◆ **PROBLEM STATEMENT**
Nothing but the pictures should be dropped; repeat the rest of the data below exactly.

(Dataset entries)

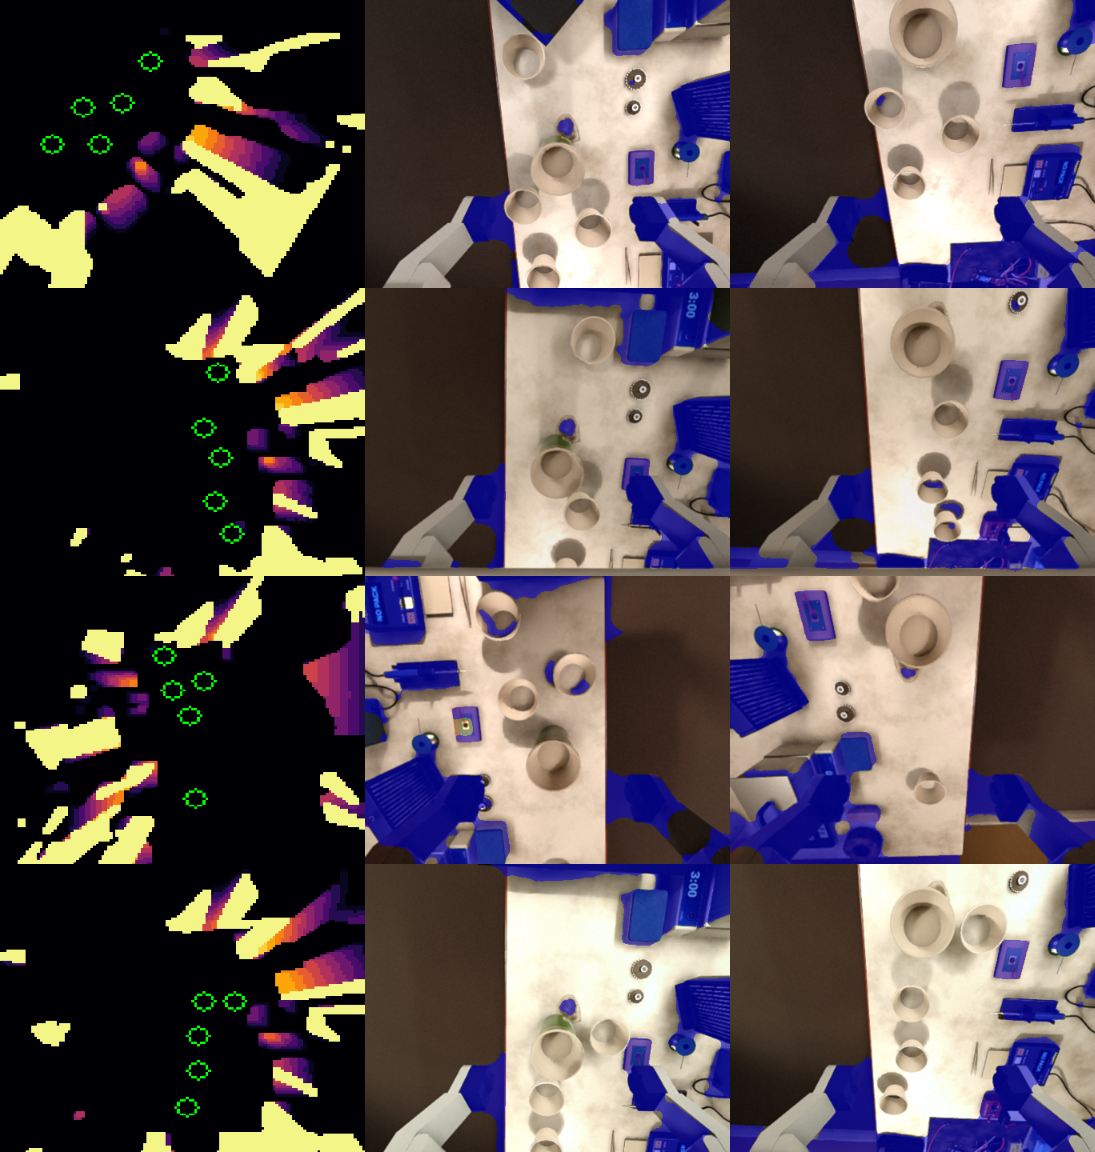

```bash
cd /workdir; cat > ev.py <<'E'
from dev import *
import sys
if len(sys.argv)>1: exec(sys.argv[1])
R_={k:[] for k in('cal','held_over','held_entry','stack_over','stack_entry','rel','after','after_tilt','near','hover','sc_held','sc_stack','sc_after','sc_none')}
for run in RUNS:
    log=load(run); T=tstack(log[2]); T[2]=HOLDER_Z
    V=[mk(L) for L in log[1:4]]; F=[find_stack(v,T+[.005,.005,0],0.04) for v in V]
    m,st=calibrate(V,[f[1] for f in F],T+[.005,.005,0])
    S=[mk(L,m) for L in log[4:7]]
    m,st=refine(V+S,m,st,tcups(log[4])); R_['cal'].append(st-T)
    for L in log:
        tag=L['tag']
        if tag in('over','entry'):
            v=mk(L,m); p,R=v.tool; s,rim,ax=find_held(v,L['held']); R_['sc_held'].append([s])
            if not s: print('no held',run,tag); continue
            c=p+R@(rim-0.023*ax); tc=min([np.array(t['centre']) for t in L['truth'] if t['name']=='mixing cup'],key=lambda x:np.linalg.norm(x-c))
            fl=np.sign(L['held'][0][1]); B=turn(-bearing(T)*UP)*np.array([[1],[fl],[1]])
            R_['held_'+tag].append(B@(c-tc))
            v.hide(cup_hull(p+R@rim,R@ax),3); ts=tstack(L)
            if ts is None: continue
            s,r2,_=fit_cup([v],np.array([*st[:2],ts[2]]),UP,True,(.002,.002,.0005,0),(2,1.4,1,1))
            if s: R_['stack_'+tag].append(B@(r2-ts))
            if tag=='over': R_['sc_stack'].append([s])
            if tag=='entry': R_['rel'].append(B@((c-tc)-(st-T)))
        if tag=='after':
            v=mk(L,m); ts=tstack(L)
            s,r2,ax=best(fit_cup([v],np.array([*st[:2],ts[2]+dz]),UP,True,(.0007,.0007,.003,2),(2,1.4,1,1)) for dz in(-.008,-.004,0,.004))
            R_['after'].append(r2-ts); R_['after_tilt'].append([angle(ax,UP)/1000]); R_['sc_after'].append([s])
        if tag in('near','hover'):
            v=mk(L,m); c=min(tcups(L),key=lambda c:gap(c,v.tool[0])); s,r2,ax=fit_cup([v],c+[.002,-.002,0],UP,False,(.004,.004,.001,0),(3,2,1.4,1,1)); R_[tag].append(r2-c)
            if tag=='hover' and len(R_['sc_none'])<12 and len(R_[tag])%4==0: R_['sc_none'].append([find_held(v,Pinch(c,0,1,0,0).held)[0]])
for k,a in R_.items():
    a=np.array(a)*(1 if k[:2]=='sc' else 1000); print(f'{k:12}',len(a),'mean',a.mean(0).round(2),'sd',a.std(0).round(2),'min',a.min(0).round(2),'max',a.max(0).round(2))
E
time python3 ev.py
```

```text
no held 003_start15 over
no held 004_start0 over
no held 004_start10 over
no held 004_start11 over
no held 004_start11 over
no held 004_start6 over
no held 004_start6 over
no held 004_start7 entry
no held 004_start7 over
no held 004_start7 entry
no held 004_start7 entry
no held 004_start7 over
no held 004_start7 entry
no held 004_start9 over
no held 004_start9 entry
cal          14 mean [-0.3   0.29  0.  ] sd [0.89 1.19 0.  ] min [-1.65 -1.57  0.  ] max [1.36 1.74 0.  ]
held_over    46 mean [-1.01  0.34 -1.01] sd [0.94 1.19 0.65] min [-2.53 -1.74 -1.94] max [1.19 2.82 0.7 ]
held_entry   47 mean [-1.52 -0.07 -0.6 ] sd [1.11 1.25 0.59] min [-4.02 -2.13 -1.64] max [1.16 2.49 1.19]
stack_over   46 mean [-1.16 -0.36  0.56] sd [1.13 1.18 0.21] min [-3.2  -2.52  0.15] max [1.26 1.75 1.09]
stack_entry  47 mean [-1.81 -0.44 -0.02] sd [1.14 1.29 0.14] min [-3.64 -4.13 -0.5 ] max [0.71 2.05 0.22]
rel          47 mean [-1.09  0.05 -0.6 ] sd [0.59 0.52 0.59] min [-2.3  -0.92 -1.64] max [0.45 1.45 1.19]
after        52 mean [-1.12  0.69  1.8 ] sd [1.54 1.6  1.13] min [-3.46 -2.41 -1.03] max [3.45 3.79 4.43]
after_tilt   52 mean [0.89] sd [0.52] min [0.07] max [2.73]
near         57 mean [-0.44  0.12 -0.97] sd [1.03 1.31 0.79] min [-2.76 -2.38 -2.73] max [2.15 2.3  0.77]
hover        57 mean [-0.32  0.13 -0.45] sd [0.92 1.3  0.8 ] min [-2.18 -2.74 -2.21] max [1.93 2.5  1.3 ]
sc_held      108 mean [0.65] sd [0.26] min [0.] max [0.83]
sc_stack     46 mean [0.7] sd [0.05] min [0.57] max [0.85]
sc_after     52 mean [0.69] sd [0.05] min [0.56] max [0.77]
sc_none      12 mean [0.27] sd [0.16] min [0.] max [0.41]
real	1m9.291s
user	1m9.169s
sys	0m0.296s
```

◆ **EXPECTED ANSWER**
```bash
cd /workdir; cat > ev.py <<'E'
from dev import *
import sys
if len(sys.argv)>1: exec(sys.argv[1])
R_={k:[] for k in('cal','held_over','held_entry','stack_over','stack_entry','rel','after','after_tilt','near','hover','sc_held','sc_stack','sc_after','sc_none')}
for run in RUNS:
    log=load(run); T=tstack(log[2]); T[2]=HOLDER_Z
    V=[mk(L) for L in log[1:4]]; F=[find_stack(v,T+[.005,.005,0],0.04) for v in V]
    m,st=calibrate(V,[f[1] for f in F],T+[.005,.005,0])
    S=[mk(L,m) for L in log[4:7]]
    m,st=refine(V+S,m,st,tcups(log[4])); R_['cal'].append(st-T)
    for L in log:
        tag=L['tag']
        if tag in('over','entry'):
            v=mk(L,m); p,R=v.tool; s,rim,ax=find_held(v,L['held']); R_['sc_held'].append([s])
            if not s: print('no held',run,tag); continue
            c=p+R@(rim-0.023*ax); tc=min([np.array(t['centre']) for t in L['truth'] if t['name']=='mixing cup'],key=lambda x:np.linalg.norm(x-c))
            fl=np.sign(L['held'][0][1]); B=turn(-bearing(T)*UP)*np.array([[1],[fl],[1]])
            R_['held_'+tag].append(B@(c-tc))
            v.hide(cup_hull(p+R@rim,R@ax),3); ts=tstack(L)
            if ts is None: continue
            s,r2,_=fit_cup([v],np.array([*st[:2],ts[2]]),UP,True,(.002,.002,.0005,0),(2,1.4,1,1))
            if s: R_['stack_'+tag].append(B@(r2-ts))
            if tag=='over': R_['sc_stack'].append([s])
            if tag=='entry': R_['rel'].append(B@((c-tc)-(st-T)))
        if tag=='after':
            v=mk(L,m); ts=tstack(L)
            s,r2,ax=best(fit_cup([v],np.array([*st[:2],ts[2]+dz]),UP,True,(.0007,.0007,.003,2),(2,1.4,1,1)) for dz in(-.008,-.004,0,.004))
            R_['after'].append(r2-ts); R_['after_tilt'].append([angle(ax,UP)/1000]); R_['sc_after'].append([s])
        if tag in('near','hover'):
            v=mk(L,m); c=min(tcups(L),key=lambda c:gap(c,v.tool[0])); s,r2,ax=fit_cup([v],c+[.002,-.002,0],UP,False,(.004,.004,.001,0),(3,2,1.4,1,1)); R_[tag].append(r2-c)
            if tag=='hover' and len(R_['sc_none'])<12 and len(R_[tag])%4==0: R_['sc_none'].append([find_held(v,Pinch(c,0,1,0,0).held)[0]])
for k,a in R_.items():
    a=np.array(a)*(1 if k[:2]=='sc' else 1000); print(f'{k:12}',len(a),'mean',a.mean(0).round(2),'sd',a.std(0).round(2),'min',a.min(0).round(2),'max',a.max(0).round(2))
E
time python3 ev.py
```

```text
no held 003_start15 over
no held 004_start0 over
no held 004_start10 over
no held 004_start11 over
no held 004_start11 over
no held 004_start6 over
no held 004_start6 over
no held 004_start7 entry
no held 004_start7 over
no held 004_start7 entry
no held 004_start7 entry
no held 004_start7 over
no held 004_start7 entry
no held 004_start9 over
no held 004_start9 entry
cal          14 mean [-0.3   0.29  0.  ] sd [0.89 1.19 0.  ] min [-1.65 -1.57  0.  ] max [1.36 1.74 0.  ]
held_over    46 mean [-1.01  0.34 -1.01] sd [0.94 1.19 0.65] min [-2.53 -1.74 -1.94] max [1.19 2.82 0.7 ]
held_entry   47 mean [-1.52 -0.07 -0.6 ] sd [1.11 1.25 0.59] min [-4.02 -2.13 -1.64] max [1.16 2.49 1.19]
stack_over   46 mean [-1.16 -0.36  0.56] sd [1.13 1.18 0.21] min [-3.2  -2.52  0.15] max [1.26 1.75 1.09]
stack_entry  47 mean [-1.81 -0.44 -0.02] sd [1.14 1.29 0.14] min [-3.64 -4.13 -0.5 ] max [0.71 2.05 0.22]
rel          47 mean [-1.09  0.05 -0.6 ] sd [0.59 0.52 0.59] min [-2.3  -0.92 -1.64] max [0.45 1.45 1.19]
after        52 mean [-1.12  0.69  1.8 ] sd [1.54 1.6  1.13] min [-3.46 -2.41 -1.03] max [3.45 3.79 4.43]
after_tilt   52 mean [0.89] sd [0.52] min [0.07] max [2.73]
near         57 mean [-0.44  0.12 -0.97] sd [1.03 1.31 0.79] min [-2.76 -2.38 -2.73] max [2.15 2.3  0.77]
hover        57 mean [-0.32  0.13 -0.45] sd [0.92 1.3  0.8 ] min [-2.18 -2.74 -2.21] max [1.93 2.5  1.3 ]
sc_held      108 mean [0.65] sd [0.26] min [0.] max [0.83]
sc_stack     46 mean [0.7] sd [0.05] min [0.57] max [0.85]
sc_after     52 mean [0.69] sd [0.05] min [0.56] max [0.77]
sc_none      12 mean [0.27] sd [0.16] min [0.] max [0.41]
real	1m9.291s
user	1m9.169s
sys	0m0.296s
```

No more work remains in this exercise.